GAITHERSBURG, Md. (February 18) ― The prospects for eventual approval of two new cyclooxygenase-2 (COX2) inhibitors, etoricoxib (ArcoxiaR) and lumiracoxib (PrexigeR), appear to be in doubt in light of research presented to a US Food and Drug Administration (FDA) advisory panel during a 3-day meeting here.
Data presented by a Merck researcher indicated that there were no clearly discernable differences in thrombotic event rates between etoricoxib and non-naproxen nonsteroidal anti-inflammatory drugs (NSAIDs) through 1 year, although there was a lower rate of cardiovascular (CV) events among naproxen users when compared to etoricoxib users. Notably, the data showed no difference between placebo and etoricoxib with respect to CV risk, although this conclusion was based on limited, short-term data.
The results stem from a pooled analysis of 12 studies of 6700 patients taking etoricoxib versus placebo, etoricoxib versus non-naproxen NSAIDs, or etoricoxib versus naproxen.
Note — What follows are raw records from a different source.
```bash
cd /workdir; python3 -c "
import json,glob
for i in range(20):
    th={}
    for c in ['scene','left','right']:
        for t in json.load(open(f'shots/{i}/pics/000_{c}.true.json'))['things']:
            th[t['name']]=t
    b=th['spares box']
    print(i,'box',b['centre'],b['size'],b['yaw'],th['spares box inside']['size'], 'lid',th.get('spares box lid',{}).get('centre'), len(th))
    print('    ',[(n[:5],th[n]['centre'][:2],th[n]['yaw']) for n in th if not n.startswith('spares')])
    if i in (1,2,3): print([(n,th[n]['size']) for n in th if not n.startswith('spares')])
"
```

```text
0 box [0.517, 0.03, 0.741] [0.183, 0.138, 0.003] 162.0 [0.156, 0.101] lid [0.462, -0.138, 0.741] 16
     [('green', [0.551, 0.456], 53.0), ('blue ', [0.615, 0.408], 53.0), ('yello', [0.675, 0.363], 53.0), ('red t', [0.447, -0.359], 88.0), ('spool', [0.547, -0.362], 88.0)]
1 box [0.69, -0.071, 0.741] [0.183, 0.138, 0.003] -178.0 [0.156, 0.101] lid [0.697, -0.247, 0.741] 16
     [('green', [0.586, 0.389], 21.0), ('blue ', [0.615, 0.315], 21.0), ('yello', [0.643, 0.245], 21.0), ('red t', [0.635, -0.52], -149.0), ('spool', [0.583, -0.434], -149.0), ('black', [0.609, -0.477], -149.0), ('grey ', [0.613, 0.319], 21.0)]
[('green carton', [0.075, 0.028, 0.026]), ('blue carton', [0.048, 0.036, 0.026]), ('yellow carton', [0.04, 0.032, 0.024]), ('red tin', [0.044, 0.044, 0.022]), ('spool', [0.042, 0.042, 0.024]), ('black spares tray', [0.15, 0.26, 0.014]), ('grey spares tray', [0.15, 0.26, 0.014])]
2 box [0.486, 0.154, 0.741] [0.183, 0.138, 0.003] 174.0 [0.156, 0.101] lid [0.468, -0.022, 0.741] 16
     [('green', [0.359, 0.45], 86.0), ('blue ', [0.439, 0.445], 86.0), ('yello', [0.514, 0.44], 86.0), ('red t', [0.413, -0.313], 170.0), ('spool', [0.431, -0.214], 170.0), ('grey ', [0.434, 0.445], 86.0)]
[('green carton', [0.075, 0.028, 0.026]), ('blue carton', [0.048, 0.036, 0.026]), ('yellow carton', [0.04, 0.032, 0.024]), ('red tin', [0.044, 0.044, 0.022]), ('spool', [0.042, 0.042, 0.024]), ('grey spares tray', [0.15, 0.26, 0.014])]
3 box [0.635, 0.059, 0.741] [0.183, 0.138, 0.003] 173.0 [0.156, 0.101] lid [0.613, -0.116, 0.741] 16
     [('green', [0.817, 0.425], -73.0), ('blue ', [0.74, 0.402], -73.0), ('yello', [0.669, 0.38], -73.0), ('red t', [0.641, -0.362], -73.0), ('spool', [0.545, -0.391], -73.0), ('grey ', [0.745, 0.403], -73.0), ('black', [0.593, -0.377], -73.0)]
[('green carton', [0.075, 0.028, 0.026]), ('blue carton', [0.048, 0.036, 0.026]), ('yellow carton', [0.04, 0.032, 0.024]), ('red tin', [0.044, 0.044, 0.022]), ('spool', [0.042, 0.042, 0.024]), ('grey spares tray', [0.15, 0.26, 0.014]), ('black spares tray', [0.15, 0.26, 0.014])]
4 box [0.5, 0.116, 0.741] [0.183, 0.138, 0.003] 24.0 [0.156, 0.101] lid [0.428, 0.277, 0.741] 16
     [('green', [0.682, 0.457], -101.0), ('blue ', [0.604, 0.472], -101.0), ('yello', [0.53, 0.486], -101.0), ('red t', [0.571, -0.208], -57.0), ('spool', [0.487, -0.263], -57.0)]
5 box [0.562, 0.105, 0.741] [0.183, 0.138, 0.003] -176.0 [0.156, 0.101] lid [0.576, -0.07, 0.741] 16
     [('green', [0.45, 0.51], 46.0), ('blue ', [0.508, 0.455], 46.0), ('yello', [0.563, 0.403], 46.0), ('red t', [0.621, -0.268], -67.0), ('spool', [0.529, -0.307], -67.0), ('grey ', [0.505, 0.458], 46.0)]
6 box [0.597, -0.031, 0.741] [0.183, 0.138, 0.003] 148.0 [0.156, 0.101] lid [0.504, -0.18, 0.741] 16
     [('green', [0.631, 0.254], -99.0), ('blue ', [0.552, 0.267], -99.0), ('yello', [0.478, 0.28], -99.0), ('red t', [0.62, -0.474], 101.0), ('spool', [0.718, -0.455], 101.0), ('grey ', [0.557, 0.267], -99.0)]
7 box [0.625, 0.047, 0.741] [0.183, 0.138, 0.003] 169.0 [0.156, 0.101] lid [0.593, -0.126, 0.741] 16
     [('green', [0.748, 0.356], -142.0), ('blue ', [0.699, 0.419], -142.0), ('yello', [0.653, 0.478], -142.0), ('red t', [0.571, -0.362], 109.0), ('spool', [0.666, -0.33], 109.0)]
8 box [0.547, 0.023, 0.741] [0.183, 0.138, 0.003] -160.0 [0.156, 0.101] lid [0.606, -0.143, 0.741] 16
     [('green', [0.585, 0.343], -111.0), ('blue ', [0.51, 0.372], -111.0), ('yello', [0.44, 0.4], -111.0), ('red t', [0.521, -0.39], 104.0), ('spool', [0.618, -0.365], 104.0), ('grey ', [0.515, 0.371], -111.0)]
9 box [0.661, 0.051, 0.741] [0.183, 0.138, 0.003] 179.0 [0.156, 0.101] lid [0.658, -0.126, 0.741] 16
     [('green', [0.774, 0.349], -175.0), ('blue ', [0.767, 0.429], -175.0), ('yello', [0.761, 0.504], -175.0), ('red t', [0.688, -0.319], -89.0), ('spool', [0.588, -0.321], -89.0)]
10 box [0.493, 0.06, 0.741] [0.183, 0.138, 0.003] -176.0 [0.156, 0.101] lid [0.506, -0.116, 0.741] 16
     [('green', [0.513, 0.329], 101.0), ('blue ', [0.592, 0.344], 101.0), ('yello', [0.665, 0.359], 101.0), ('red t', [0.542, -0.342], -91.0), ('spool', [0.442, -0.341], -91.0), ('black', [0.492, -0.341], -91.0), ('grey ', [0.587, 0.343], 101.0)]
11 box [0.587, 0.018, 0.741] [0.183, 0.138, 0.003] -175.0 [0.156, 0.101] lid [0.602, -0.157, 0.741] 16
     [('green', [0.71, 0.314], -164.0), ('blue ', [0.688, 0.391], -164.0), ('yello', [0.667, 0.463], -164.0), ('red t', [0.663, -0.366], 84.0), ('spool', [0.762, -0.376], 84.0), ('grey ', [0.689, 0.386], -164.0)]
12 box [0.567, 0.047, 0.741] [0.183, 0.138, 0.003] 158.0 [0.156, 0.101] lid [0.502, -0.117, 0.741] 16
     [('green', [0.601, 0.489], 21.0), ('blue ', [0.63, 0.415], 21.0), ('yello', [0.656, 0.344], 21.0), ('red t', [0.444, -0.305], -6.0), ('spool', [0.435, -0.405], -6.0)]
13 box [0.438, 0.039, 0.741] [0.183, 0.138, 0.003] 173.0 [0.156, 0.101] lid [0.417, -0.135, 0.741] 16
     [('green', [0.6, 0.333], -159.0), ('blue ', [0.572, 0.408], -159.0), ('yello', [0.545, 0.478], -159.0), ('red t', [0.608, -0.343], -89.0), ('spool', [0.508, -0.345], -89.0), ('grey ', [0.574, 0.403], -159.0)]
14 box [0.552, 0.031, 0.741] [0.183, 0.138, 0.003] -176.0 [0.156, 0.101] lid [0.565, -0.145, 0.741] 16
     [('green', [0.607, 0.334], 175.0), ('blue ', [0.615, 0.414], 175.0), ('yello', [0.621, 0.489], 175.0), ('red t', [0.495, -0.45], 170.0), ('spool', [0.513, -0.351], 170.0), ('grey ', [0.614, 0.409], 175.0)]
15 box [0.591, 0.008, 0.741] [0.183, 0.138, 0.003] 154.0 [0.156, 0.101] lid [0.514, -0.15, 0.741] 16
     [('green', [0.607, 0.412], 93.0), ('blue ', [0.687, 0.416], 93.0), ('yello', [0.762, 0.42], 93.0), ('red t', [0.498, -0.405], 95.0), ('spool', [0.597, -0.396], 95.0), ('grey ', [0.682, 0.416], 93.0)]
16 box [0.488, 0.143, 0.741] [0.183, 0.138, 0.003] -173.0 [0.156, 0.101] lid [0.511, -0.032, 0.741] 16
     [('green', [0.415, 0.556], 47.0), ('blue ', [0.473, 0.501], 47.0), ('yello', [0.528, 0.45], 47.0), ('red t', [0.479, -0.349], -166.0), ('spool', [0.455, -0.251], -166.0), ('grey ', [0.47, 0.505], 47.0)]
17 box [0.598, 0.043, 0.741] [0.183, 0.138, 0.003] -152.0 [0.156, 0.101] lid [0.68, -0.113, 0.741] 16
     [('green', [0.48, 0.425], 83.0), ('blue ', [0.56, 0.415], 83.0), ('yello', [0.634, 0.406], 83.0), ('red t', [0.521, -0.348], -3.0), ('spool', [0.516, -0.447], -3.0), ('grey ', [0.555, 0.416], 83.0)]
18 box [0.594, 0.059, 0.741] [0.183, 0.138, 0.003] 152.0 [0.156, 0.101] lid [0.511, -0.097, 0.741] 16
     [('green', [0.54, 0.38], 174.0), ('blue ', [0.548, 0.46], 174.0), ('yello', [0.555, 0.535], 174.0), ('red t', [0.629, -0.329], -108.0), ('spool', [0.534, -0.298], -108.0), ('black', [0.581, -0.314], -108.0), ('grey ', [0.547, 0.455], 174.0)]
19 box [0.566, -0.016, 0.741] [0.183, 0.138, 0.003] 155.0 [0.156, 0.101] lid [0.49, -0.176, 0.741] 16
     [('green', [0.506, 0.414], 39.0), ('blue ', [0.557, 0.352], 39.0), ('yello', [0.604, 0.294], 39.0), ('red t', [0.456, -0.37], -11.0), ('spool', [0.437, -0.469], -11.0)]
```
The gastrointestinal (GI) safety of this drug has previously been demonstrated by the Etoricoxib vs Diclofenac Sodium Gastrointestinal Tolerability and Effectiveness (EDGE) trial.
Two ongoing studies, the Multinational Etoricoxib Diclofenac Arthritis Long-term (MEDAL) trial and EDGE II, are expected to yield long-term CV safety information. Preliminary data from these trials was reviewed in November 2004, and a decision was made to allow them to continue, according to Sean P. Curtis, MD, senior director of clinical research at Merck Research Laboratories in Whitehouse Station, New Jersey. MEDAL will compare the CV safety of etoricoxib to diclofenac in 23,000 patients, and data should be available in 2006. EDGE II includes 4090 rheumatoid arthritis patients who will be followed for about 19 months.
Joel Schiffenbauer, MD, a medical officer at the FDA's Center for Drug Evaluation and Research in Rockville, Maryland, voiced concern about the design of EDGE as well as the two ongoing studies. He pointed out that diclofenac was the only active comparator used in EDGE, previous COX-2 use was allowed, and about 2600 patients had more than two CV risk factors. In his own review of data on etoricoxib, he noted that there appears to be an excess of CV-related deaths compared to placebo.
No definite answers yet on lumiracoxib
Data from the Therapeutic Arthritis Research and Gastrointestinal Event Trial (TARGET) showed a GI advantage for lumiracoxib over NSAIDs that was reduced in patients also using aspirin. Additionally, this study found that, while a similar rate of CV events was observed in users of ibuprofen and lumiracoxib, the coxib was associated with a higher CV risk than naproxen.
"The sponsors of etoricoxib and lumiracoxib demonstrated very impressive gastrointestinal safety differences compared to [nonselective] NSAIDs," William White, MD, professor of medicine at the University of Connecticut Health Center, Farmington, Connecticut, tells CIAOMed. "I also feel, at least with etoricoxib, there was clearly a small CV signal compared with naproxen that looked like Vioxx at lower doses." This sort of comparison prompted some participants at the FDA hearing to refer to etoricoxib as "Vioxx-lite." Both drugs will have to overcome "big hurdles," Dr. White predicted. "The only way etoricoxib has a chance is if something comes up differently with the MEDAL study."
Garret A. Fitzgerald, MD, professor of medicine and pharmacology and chair of the department of pharmacology at the University of Pennsylvania School of Medicine in Philadelphia, called MEDAL "a useful trial," but cited different reasons than other researchers. "Diclofenac resembles Celebrex with respect to selectivity," he noted, adding that he thought of MEDAL as a trial comparing COX-2 selective drugs. The results will tell us, Dr. Fitzgerald continued, "whether a commonly used, relatively selective drug stacks up in a way that separates it from a longer-life, much more selective drug, etoricoxib."
Reference:
US Food and Drug Administration. Joint Meeting of the Arthritis Advisory Committee and the Drug Safety and Risk Management Advisory Committee; February 16–18, 2005; Gaithersburg, Md.